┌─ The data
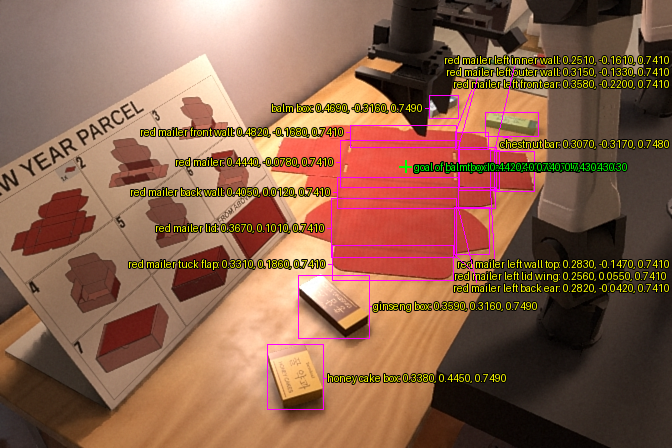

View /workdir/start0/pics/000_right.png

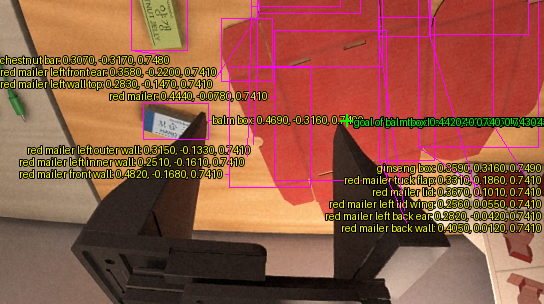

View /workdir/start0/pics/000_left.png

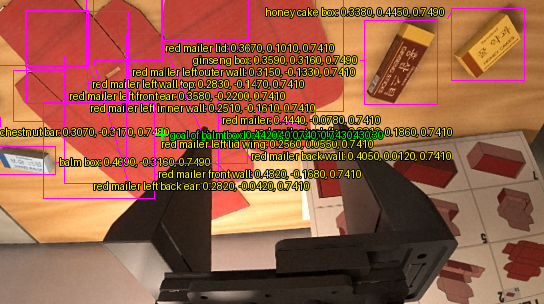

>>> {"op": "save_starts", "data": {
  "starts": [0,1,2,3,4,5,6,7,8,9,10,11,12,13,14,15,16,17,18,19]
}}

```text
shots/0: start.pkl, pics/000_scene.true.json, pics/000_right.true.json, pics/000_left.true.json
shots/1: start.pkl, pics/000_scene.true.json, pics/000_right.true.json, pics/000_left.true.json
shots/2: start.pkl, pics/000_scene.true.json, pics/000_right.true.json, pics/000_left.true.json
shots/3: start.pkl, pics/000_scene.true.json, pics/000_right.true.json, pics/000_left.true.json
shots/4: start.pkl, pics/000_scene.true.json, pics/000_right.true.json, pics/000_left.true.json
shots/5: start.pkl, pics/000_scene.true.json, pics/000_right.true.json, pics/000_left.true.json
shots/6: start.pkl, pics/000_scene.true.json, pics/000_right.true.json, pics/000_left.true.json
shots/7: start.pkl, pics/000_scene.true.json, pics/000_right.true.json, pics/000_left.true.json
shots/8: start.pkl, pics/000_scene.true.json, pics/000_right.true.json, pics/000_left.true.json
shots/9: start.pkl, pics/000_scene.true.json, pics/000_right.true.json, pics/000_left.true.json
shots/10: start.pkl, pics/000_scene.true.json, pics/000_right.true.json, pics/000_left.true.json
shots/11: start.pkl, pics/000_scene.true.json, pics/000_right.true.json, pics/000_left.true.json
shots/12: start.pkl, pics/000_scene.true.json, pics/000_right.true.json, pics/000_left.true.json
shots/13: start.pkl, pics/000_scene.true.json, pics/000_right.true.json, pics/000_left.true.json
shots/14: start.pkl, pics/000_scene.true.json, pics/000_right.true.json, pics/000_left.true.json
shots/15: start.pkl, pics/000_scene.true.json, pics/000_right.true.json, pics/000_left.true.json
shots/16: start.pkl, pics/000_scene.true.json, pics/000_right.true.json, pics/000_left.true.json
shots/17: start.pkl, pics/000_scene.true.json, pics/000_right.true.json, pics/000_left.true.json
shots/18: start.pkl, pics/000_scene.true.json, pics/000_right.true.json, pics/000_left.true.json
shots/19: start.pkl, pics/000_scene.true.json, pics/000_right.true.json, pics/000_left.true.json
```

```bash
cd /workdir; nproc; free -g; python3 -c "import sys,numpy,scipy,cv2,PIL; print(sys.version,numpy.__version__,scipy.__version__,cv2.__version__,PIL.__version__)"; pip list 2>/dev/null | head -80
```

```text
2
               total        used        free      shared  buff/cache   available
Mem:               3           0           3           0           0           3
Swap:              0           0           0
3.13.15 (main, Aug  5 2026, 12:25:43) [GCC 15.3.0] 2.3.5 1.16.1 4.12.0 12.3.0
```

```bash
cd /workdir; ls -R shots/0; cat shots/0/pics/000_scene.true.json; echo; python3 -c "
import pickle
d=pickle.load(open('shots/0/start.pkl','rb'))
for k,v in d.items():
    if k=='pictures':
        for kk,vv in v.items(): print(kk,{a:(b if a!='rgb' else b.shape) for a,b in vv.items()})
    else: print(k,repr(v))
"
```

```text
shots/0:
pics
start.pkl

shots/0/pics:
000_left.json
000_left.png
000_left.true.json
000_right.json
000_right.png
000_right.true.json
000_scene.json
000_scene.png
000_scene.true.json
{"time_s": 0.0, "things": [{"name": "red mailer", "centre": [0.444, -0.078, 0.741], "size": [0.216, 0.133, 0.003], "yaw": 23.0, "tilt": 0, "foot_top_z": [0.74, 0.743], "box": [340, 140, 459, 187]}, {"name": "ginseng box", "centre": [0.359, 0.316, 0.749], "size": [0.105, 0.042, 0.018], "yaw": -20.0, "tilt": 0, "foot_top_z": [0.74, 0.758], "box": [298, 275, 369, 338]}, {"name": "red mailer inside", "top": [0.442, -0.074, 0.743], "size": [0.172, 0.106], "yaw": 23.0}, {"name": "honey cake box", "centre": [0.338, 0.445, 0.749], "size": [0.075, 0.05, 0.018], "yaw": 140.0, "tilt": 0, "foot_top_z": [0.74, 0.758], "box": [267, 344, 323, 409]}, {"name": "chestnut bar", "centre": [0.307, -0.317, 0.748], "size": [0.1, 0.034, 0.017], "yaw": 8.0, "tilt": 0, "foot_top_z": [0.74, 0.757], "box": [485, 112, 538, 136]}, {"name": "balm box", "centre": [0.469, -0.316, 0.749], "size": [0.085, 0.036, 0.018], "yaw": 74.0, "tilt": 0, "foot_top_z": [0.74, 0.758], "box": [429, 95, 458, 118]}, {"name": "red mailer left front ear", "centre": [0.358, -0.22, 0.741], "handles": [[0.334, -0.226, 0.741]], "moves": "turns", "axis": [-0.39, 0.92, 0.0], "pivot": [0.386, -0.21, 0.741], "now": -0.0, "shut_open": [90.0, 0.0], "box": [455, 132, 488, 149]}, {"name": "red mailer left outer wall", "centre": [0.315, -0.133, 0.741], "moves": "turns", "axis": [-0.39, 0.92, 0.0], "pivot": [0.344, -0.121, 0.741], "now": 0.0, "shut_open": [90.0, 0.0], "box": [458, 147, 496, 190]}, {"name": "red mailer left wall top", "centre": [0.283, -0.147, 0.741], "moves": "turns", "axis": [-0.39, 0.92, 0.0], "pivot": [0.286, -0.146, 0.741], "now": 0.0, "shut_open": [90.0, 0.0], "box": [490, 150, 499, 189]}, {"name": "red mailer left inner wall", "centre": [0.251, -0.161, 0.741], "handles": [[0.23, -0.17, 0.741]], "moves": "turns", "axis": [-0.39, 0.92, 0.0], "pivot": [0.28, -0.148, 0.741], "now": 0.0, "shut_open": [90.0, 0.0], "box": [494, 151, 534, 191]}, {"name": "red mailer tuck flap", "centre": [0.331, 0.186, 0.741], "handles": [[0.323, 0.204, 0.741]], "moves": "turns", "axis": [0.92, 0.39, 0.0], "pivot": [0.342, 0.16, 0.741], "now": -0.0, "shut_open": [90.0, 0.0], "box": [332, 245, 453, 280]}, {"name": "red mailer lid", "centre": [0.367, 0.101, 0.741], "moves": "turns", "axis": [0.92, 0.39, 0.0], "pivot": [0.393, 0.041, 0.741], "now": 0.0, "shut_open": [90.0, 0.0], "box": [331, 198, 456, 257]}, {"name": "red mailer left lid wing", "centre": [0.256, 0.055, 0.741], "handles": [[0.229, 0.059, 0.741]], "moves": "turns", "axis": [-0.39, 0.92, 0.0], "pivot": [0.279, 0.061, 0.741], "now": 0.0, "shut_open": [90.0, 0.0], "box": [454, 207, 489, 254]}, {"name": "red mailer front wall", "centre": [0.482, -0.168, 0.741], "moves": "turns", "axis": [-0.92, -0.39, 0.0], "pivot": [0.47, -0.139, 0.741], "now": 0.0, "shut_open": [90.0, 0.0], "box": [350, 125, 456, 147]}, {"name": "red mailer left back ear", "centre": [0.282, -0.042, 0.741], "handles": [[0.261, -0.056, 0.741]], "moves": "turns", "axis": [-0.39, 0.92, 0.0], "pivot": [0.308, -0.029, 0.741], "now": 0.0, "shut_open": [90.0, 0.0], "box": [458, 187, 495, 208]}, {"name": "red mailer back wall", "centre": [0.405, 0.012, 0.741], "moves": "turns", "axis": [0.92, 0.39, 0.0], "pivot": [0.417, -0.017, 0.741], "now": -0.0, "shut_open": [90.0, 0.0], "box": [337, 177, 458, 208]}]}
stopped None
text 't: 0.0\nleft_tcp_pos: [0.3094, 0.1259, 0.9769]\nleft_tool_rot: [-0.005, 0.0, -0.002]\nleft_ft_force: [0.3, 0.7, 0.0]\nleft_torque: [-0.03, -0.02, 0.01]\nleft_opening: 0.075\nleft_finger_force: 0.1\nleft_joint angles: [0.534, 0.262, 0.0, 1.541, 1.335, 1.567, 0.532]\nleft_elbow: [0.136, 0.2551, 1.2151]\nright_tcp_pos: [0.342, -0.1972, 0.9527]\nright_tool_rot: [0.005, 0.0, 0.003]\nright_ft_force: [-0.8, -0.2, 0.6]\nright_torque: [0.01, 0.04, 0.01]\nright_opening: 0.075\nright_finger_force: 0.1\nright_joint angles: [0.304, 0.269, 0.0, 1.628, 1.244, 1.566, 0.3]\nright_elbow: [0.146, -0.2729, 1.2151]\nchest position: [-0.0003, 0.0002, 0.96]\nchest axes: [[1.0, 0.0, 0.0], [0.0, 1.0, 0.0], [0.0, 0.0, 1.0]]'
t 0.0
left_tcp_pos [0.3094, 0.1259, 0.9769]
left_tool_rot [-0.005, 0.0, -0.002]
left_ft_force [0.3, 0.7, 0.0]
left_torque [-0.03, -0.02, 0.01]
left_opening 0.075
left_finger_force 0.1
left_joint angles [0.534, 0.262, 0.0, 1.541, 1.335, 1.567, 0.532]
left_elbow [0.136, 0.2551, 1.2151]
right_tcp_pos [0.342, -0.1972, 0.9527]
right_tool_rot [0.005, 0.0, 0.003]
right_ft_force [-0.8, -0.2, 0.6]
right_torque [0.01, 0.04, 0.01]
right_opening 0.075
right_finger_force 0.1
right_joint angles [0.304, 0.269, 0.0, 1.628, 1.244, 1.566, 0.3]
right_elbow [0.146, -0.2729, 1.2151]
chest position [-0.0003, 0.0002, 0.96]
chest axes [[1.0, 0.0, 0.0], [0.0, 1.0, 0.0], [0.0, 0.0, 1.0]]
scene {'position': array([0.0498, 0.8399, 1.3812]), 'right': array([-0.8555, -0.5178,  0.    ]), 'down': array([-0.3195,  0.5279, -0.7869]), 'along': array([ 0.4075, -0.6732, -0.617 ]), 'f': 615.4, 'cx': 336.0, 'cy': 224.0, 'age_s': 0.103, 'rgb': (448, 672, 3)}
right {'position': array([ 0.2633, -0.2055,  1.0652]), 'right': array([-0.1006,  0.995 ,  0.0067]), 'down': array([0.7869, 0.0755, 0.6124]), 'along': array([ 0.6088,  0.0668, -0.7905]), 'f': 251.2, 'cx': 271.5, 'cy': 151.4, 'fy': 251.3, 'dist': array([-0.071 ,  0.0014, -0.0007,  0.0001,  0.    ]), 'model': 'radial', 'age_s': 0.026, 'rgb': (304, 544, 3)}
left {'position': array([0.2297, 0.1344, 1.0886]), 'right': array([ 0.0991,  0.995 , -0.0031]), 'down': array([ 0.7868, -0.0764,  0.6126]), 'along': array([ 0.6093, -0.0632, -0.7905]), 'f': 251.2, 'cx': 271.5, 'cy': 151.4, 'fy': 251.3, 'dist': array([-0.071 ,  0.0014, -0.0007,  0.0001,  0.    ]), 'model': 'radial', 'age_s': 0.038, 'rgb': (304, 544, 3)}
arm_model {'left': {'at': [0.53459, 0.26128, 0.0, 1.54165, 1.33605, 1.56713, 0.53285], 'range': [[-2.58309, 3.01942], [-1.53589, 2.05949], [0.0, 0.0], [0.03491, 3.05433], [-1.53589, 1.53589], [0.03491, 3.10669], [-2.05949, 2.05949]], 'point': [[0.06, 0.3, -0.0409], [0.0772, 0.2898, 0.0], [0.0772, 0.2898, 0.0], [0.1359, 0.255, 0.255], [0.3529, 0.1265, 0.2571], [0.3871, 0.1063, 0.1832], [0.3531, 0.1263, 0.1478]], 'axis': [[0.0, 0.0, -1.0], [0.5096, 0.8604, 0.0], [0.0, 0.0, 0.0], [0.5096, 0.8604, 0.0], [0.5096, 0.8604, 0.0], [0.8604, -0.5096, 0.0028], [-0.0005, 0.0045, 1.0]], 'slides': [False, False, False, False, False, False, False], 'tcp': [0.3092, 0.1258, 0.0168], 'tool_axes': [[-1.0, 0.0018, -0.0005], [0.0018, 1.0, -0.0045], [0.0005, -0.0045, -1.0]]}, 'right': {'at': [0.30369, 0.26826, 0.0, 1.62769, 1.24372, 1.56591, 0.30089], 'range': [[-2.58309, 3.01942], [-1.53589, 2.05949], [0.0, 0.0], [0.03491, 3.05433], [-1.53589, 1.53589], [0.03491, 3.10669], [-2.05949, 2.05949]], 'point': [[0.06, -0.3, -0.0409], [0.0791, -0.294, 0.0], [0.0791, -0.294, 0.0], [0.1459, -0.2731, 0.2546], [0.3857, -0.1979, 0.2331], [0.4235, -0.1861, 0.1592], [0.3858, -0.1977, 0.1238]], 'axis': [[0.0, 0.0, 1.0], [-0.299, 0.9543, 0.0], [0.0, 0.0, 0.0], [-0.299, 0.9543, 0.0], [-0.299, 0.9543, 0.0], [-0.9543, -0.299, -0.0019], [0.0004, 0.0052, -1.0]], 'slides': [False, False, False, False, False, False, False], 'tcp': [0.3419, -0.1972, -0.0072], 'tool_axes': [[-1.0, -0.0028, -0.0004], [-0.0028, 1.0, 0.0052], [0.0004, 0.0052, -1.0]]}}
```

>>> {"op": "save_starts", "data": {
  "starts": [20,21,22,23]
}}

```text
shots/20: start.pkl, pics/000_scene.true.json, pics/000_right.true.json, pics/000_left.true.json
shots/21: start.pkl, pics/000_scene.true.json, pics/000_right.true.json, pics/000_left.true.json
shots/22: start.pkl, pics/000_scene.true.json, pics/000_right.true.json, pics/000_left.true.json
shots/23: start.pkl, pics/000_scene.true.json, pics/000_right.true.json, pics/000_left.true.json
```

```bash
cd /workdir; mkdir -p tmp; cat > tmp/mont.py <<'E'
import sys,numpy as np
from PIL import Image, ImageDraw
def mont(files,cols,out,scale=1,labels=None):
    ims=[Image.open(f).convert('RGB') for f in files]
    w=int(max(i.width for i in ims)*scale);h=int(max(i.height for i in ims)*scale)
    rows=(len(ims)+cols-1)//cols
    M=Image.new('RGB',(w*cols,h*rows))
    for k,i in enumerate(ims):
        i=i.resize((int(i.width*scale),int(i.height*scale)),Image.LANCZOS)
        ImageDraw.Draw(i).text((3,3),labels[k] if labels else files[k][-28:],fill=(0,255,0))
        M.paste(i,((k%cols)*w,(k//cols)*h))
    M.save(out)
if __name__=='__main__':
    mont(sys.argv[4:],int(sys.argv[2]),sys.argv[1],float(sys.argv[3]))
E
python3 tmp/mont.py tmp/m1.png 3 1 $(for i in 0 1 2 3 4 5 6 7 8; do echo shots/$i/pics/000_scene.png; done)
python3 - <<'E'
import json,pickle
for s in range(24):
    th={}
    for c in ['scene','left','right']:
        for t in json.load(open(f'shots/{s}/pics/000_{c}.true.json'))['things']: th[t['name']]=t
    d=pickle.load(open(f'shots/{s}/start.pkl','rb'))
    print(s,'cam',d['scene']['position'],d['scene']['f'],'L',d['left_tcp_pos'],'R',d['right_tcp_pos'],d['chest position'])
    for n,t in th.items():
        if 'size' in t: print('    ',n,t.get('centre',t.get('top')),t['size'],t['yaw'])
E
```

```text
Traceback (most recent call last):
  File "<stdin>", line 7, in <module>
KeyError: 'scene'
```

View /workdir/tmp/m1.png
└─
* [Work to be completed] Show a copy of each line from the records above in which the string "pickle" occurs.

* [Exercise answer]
import pickle
d=pickle.load(open('shots/0/start.pkl','rb'))
import json,pickle
    d=pickle.load(open(f'shots/{s}/start.pkl','rb'))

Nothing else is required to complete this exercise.